Reitzes a maintenu sa recommandation d'achat sur les actions Apple, avec un objectif de cours de 226 $.

Atif Malik, analyste chez Citi Research, a tenu un discours similaire, affirmant que l'action Apple était prête à rebondir après l'exemption tarifaire, mais a averti que « les produits Apple ne sont pas à l'abri d'un environnement macroéconomique faible ».

Malik a maintenu sa recommandation d'achat sur les actions, avec un objectif de cours de 245 $.

Brandon Nispel, analyste chez KeyBanc Capital Markets, a qualifié l'annonce de vendredi de « probablement le meilleur scénario possible » pour Apple, rendant improbable l'atteinte de son objectif de cours à la baisse de 170 dollars.

Nispel, qui a relevé la note des actions Apple de « sous-pondéré » à « pondération sectorielle » dans une note lundi, a averti que les progrès lents d'Apple en matière d'IA et la faiblesse des dépenses de consommation continuent de poser des défis, laissant le géant technologique « pas complètement sorti d'affaire » après son repli depuis le début de l'année.

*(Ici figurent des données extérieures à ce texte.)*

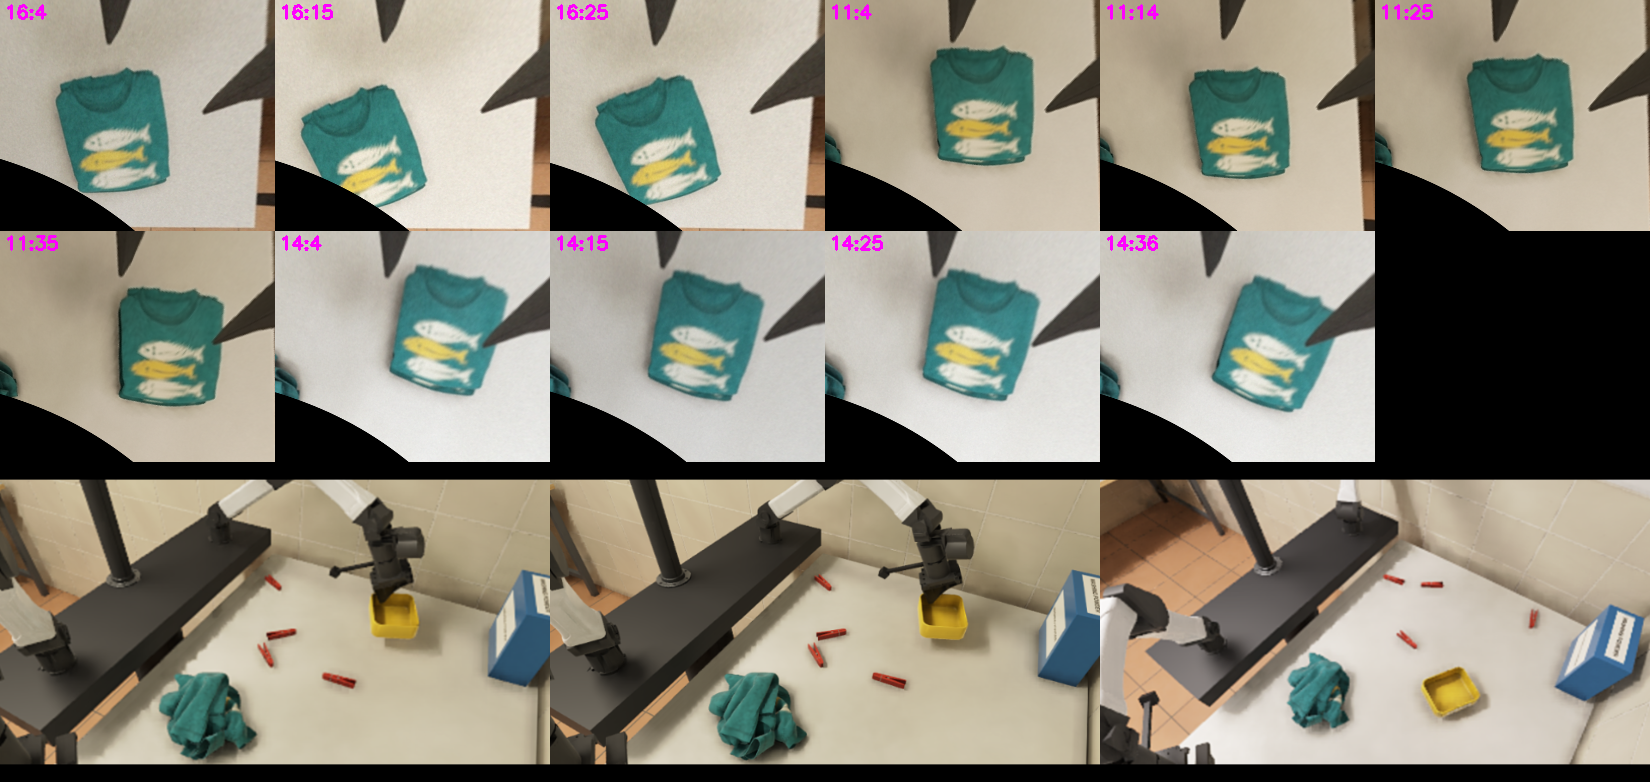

Il a également soulevé des inquiétudes concernant l'affaire antitrust du ministère américain de la Justice contre Google, qui pourrait menacer les 20 milliards de dollars de revenus annuels estimés qu'Apple tire des recherches via son navigateur Safari.

« Cela dit, le scénario du pire, celui d'une guerre commerciale qui s'intensifierait, étant probablement écarté et les smartphones épargnés par les droits de douane, il est difficile de plaider pour une nouvelle baisse des actions », a-t-il ajouté.

Les analystes de JPMorgan ont ajusté leurs prévisions, réduisant l'objectif de cours de l'action de 270,00 $ à 245,00 $, tout en maintenant une recommandation de surpondération.